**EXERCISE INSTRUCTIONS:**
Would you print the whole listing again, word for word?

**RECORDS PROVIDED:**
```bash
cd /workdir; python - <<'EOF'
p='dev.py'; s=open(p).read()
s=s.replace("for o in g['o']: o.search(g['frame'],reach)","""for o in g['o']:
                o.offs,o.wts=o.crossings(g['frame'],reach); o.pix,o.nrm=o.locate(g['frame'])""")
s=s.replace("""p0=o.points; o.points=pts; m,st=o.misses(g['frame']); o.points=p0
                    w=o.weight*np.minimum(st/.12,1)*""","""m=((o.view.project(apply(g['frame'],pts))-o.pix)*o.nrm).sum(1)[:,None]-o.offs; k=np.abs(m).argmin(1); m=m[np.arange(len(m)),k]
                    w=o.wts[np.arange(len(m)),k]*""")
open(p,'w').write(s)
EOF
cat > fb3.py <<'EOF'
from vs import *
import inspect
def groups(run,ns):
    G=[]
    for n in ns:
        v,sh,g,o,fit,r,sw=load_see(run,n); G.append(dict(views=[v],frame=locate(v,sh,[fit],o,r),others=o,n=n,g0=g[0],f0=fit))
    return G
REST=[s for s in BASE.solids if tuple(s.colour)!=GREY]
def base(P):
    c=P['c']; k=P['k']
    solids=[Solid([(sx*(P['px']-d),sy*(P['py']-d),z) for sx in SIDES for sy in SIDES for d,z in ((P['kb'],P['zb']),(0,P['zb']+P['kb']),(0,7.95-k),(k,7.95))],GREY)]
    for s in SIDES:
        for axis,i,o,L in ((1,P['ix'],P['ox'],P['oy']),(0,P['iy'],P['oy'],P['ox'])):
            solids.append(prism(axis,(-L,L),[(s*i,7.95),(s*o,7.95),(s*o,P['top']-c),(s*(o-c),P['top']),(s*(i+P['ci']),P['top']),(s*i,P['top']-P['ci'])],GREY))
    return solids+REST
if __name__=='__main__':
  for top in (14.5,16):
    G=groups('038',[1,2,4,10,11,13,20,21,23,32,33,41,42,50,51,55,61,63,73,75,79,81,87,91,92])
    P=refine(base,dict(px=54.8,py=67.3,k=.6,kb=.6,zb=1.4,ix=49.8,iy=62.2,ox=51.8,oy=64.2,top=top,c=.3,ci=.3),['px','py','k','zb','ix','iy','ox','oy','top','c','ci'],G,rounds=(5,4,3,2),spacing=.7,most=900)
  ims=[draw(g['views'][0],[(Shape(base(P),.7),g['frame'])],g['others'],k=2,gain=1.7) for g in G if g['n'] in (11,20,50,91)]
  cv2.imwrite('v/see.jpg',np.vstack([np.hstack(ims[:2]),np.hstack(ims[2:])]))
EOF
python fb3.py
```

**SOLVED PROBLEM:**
```bash
cd /workdir; python - <<'EOF'
p='dev.py'; s=open(p).read()
s=s.replace("for o in g['o']: o.search(g['frame'],reach)","""for o in g['o']:
                o.offs,o.wts=o.crossings(g['frame'],reach); o.pix,o.nrm=o.locate(g['frame'])""")
s=s.replace("""p0=o.points; o.points=pts; m,st=o.misses(g['frame']); o.points=p0
                    w=o.weight*np.minimum(st/.12,1)*""","""m=((o.view.project(apply(g['frame'],pts))-o.pix)*o.nrm).sum(1)[:,None]-o.offs; k=np.abs(m).argmin(1); m=m[np.arange(len(m)),k]
                    w=o.wts[np.arange(len(m)),k]*""")
open(p,'w').write(s)
EOF
cat > fb3.py <<'EOF'
from vs import *
import inspect
def groups(run,ns):
    G=[]
    for n in ns:
        v,sh,g,o,fit,r,sw=load_see(run,n); G.append(dict(views=[v],frame=locate(v,sh,[fit],o,r),others=o,n=n,g0=g[0],f0=fit))
    return G
REST=[s for s in BASE.solids if tuple(s.colour)!=GREY]
def base(P):
    c=P['c']; k=P['k']
    solids=[Solid([(sx*(P['px']-d),sy*(P['py']-d),z) for sx in SIDES for sy in SIDES for d,z in ((P['kb'],P['zb']),(0,P['zb']+P['kb']),(0,7.95-k),(k,7.95))],GREY)]
    for s in SIDES:
        for axis,i,o,L in ((1,P['ix'],P['ox'],P['oy']),(0,P['iy'],P['oy'],P['ox'])):
            solids.append(prism(axis,(-L,L),[(s*i,7.95),(s*o,7.95),(s*o,P['top']-c),(s*(o-c),P['top']),(s*(i+P['ci']),P['top']),(s*i,P['top']-P['ci'])],GREY))
    return solids+REST
if __name__=='__main__':
  for top in (14.5,16):
    G=groups('038',[1,2,4,10,11,13,20,21,23,32,33,41,42,50,51,55,61,63,73,75,79,81,87,91,92])
    P=refine(base,dict(px=54.8,py=67.3,k=.6,kb=.6,zb=1.4,ix=49.8,iy=62.2,ox=51.8,oy=64.2,top=top,c=.3,ci=.3),['px','py','k','zb','ix','iy','ox','oy','top','c','ci'],G,rounds=(5,4,3,2),spacing=.7,most=900)
  ims=[draw(g['views'][0],[(Shape(base(P),.7),g['frame'])],g['others'],k=2,gain=1.7) for g in G if g['n'] in (11,20,50,91)]
  cv2.imwrite('v/see.jpg',np.vstack([np.hstack(ims[:2]),np.hstack(ims[2:])]))
EOF
python fb3.py
```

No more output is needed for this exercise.